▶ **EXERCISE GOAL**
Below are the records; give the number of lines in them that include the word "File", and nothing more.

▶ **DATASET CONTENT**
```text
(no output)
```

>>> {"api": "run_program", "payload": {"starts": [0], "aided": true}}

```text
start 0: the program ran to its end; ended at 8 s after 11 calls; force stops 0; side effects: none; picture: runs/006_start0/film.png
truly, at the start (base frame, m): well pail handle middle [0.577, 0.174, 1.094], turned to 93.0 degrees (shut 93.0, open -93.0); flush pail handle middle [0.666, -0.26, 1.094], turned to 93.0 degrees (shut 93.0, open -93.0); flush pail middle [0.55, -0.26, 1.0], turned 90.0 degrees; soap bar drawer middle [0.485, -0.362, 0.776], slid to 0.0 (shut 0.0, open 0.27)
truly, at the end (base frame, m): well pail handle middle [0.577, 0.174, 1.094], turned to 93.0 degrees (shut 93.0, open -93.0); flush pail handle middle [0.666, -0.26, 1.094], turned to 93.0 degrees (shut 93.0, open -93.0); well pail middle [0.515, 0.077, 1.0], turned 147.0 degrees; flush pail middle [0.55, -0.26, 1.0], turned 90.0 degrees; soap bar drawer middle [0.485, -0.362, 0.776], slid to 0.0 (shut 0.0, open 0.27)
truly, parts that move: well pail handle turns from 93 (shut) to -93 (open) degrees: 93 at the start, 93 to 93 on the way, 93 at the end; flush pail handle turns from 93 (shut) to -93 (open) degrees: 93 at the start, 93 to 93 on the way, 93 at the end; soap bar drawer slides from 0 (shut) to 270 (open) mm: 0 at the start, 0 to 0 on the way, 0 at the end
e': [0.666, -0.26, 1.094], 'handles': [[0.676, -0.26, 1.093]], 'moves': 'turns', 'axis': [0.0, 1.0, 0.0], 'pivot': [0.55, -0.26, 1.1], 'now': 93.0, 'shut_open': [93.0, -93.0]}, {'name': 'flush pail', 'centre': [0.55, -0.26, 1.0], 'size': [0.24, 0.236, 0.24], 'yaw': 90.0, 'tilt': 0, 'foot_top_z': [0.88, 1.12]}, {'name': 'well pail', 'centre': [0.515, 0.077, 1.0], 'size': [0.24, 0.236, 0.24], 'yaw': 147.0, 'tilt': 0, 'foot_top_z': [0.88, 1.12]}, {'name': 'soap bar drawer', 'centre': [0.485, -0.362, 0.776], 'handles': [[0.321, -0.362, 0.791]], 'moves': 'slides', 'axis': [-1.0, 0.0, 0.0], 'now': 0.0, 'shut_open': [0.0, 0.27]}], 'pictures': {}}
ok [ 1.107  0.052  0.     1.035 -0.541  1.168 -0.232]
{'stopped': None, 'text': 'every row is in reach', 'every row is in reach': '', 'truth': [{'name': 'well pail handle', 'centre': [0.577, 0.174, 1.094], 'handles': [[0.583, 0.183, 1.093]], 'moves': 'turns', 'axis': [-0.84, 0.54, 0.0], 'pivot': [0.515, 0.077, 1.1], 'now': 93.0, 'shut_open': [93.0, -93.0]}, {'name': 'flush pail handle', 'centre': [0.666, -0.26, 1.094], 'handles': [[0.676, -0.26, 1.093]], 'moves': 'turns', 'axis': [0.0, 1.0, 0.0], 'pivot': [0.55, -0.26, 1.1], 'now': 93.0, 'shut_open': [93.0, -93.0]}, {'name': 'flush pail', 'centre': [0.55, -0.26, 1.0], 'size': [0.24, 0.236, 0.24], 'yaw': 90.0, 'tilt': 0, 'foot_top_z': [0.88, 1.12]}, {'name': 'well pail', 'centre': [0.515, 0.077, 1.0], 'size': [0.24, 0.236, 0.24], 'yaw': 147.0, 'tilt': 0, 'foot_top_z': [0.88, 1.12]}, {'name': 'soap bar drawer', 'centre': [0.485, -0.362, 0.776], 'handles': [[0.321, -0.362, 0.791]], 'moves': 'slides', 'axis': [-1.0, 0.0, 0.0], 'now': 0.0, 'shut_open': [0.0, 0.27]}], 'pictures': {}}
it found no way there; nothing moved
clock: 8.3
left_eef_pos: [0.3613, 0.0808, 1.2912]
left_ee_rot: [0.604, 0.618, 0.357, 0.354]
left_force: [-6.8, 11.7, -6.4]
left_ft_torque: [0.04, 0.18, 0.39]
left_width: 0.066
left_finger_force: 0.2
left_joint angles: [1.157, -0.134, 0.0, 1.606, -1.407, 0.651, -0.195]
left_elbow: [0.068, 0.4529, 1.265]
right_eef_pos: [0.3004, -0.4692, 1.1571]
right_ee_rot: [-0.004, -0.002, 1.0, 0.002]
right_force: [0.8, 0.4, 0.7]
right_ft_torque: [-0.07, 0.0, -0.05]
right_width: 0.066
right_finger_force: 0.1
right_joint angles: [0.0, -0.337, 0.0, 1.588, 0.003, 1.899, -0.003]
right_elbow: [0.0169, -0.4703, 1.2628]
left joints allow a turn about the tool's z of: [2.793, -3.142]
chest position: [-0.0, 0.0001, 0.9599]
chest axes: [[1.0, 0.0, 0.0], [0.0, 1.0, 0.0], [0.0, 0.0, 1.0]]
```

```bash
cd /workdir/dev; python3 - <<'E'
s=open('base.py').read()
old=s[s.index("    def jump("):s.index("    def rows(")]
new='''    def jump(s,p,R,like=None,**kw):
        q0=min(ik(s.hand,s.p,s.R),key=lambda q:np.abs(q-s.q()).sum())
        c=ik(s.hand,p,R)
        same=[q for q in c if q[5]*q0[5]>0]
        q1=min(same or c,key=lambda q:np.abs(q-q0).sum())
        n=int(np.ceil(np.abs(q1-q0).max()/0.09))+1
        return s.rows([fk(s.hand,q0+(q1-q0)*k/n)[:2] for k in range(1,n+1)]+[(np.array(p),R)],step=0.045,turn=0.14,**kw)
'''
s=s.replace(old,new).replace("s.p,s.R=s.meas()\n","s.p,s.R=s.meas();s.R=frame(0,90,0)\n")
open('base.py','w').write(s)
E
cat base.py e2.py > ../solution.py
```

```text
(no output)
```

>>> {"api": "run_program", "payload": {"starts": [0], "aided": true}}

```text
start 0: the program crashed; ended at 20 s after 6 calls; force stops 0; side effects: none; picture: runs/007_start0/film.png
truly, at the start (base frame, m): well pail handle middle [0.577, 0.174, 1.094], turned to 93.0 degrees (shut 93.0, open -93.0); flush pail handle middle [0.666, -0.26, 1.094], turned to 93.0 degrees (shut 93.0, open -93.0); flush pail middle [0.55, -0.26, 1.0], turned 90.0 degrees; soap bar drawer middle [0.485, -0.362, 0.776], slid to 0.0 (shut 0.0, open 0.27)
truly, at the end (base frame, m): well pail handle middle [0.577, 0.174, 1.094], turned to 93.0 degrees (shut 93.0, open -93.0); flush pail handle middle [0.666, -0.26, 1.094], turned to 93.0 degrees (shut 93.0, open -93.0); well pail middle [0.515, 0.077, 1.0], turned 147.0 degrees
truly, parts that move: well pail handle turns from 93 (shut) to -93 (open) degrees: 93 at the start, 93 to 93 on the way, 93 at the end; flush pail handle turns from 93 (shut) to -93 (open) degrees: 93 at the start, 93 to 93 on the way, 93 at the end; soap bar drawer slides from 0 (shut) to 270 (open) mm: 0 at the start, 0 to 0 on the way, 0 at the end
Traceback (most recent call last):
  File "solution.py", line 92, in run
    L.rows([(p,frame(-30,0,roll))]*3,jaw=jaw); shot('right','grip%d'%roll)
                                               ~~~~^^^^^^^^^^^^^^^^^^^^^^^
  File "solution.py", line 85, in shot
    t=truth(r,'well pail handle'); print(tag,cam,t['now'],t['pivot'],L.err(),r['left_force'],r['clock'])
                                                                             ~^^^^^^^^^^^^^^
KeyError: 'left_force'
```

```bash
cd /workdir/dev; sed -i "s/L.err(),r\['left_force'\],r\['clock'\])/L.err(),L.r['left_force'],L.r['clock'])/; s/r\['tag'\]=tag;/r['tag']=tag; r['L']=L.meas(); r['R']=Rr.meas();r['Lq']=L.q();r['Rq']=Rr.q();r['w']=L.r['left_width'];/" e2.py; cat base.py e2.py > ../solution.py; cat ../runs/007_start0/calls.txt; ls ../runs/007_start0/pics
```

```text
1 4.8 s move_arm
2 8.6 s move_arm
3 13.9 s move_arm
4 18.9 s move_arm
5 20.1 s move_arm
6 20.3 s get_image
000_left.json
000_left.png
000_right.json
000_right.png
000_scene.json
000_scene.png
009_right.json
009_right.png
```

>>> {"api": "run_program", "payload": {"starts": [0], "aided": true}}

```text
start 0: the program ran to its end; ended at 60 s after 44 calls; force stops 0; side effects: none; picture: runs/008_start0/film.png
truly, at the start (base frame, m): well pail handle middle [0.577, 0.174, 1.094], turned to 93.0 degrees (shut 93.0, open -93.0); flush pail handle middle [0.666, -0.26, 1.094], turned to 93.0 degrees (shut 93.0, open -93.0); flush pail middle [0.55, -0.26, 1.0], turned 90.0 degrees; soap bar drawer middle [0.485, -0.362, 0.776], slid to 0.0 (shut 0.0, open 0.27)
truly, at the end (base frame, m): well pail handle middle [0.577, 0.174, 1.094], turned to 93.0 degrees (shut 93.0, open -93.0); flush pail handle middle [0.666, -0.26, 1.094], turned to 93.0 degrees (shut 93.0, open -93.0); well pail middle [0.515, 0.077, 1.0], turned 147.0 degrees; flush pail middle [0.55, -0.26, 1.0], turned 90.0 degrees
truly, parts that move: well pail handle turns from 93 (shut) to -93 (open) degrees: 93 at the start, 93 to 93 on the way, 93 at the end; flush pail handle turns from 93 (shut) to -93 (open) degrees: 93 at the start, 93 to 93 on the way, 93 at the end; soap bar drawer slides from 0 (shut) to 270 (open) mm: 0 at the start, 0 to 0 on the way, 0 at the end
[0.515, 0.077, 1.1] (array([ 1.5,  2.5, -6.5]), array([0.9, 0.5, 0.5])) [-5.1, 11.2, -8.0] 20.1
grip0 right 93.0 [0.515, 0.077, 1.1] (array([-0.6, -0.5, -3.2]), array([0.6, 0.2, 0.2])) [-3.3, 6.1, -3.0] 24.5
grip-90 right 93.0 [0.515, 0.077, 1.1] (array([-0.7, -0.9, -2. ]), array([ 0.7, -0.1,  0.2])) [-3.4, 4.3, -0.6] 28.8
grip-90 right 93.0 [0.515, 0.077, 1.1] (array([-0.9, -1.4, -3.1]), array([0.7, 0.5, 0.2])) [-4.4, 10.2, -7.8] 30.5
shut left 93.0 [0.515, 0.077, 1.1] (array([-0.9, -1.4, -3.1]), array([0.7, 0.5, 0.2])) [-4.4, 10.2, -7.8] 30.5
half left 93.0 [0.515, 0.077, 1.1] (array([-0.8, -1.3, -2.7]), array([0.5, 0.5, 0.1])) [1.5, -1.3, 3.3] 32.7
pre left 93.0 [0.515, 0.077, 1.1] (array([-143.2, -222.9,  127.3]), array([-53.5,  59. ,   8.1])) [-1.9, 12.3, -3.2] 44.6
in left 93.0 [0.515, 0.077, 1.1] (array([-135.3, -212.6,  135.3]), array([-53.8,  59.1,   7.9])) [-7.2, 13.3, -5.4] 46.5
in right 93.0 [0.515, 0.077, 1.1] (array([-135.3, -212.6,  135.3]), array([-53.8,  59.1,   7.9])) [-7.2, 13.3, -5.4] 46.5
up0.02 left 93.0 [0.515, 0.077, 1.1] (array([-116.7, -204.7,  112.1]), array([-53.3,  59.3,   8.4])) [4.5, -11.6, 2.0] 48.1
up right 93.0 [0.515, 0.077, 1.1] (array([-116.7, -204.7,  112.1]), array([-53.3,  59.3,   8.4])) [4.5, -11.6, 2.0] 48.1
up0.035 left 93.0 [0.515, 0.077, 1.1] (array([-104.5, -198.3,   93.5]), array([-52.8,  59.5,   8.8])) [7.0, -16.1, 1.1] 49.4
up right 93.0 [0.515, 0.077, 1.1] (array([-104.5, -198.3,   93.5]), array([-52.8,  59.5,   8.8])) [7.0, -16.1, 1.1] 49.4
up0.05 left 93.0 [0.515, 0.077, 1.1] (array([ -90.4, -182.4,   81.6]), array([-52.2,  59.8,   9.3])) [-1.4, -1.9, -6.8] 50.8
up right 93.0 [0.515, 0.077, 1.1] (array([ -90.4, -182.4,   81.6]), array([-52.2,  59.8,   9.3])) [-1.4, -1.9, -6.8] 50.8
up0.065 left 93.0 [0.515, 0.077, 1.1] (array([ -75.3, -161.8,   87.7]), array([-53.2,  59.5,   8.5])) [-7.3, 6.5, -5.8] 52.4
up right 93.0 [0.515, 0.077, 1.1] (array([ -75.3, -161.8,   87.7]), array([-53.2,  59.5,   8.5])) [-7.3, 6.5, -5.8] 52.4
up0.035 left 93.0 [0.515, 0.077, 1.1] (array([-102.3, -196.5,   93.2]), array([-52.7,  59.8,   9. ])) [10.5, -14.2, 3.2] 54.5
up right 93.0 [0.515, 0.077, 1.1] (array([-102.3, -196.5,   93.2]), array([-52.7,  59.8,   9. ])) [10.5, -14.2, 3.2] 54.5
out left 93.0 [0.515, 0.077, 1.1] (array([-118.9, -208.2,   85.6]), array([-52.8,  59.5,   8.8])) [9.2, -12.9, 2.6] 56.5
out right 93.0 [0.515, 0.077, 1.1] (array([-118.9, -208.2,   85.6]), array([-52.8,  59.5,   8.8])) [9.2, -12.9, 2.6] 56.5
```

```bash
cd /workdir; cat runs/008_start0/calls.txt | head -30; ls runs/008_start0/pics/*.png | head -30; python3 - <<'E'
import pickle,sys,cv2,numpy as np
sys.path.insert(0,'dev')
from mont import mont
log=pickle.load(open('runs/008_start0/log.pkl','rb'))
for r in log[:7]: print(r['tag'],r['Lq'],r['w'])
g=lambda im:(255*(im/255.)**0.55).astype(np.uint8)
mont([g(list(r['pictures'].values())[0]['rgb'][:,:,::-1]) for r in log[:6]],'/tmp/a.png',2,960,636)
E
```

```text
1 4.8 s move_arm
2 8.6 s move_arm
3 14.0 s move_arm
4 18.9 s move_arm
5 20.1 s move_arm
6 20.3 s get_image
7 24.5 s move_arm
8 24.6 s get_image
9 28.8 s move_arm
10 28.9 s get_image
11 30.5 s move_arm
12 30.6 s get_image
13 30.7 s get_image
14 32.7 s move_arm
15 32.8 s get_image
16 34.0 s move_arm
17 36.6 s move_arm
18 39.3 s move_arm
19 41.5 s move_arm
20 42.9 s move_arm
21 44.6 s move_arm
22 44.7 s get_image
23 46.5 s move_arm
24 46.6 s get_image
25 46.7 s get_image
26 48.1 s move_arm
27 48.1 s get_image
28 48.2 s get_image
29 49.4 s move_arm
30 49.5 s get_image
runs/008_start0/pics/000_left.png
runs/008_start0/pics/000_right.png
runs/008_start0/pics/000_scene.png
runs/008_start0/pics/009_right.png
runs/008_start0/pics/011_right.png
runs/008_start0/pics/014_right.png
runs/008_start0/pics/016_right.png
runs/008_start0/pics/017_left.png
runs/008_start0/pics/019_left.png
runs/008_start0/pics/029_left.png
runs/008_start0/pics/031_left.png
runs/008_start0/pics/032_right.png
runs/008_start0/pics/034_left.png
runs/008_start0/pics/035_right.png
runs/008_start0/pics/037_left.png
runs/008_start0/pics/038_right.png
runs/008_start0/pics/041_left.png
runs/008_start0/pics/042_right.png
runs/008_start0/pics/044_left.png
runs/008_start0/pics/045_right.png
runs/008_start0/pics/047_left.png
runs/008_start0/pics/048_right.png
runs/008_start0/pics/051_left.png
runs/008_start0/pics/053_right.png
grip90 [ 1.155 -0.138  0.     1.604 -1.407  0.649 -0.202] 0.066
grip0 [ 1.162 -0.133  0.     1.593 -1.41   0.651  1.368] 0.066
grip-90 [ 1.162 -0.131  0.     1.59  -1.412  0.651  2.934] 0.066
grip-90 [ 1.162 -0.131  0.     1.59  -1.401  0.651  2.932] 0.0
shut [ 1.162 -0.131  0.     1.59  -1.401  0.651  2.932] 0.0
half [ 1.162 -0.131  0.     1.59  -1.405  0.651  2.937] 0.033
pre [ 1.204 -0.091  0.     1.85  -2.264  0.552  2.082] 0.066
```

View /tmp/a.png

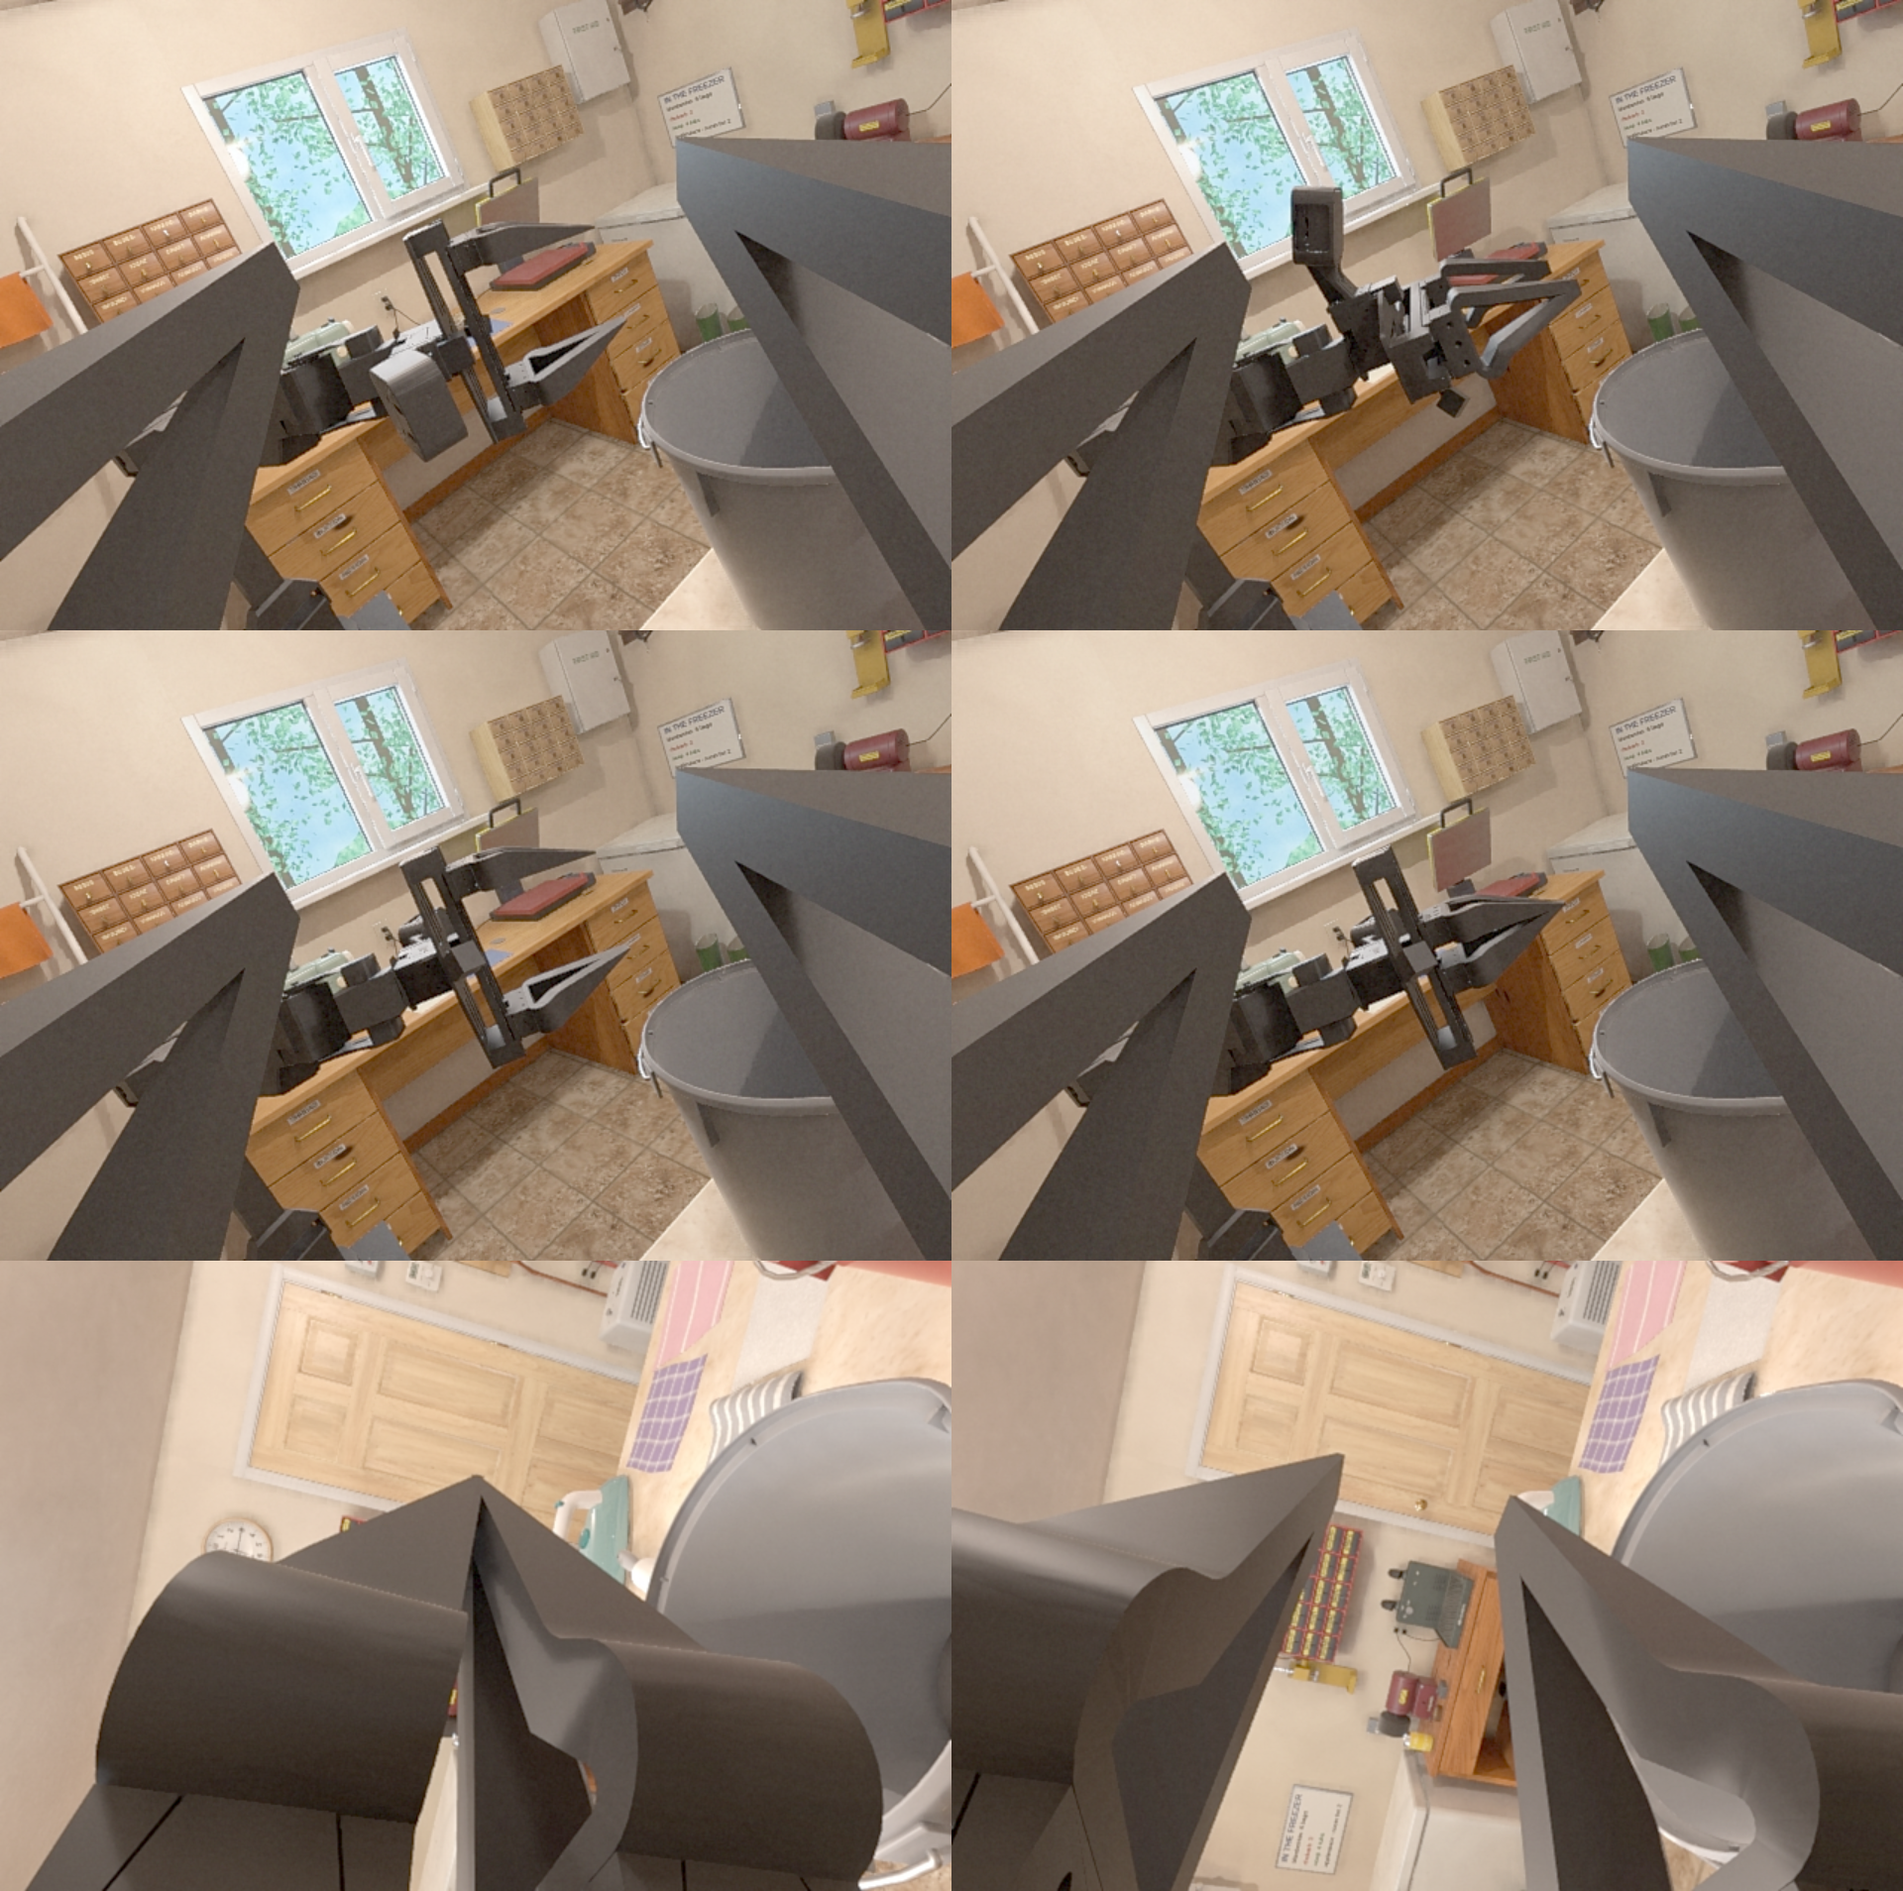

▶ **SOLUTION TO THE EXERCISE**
2